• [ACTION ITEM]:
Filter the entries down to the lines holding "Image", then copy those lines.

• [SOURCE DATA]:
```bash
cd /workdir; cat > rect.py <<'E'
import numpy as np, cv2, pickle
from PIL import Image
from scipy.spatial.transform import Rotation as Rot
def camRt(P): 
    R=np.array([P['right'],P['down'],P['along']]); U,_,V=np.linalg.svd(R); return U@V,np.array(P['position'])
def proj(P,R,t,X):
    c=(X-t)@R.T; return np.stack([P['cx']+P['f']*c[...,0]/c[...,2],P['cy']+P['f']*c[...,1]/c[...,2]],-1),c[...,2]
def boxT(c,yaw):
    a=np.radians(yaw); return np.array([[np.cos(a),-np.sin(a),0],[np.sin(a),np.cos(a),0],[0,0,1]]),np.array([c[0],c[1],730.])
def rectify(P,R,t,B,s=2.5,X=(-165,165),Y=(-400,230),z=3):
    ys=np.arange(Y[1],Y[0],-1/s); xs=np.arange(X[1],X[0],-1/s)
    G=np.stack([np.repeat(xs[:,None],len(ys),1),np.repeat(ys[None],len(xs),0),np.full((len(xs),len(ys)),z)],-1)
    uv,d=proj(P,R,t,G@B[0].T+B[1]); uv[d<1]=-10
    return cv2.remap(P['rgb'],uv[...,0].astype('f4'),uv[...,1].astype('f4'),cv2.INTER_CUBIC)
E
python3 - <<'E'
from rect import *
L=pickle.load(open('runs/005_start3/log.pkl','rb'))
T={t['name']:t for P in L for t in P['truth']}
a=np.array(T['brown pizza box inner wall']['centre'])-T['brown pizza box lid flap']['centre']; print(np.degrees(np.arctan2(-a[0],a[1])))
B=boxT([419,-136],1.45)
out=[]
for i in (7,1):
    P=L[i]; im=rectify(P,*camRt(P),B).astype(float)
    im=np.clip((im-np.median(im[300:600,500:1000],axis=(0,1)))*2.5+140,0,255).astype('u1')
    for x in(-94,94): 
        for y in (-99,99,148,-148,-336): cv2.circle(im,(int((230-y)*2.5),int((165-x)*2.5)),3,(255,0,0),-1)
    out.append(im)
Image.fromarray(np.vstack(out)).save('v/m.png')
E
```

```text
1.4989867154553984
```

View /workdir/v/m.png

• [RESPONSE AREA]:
from PIL import Image
Image.fromarray(np.vstack(out)).save('v/m.png')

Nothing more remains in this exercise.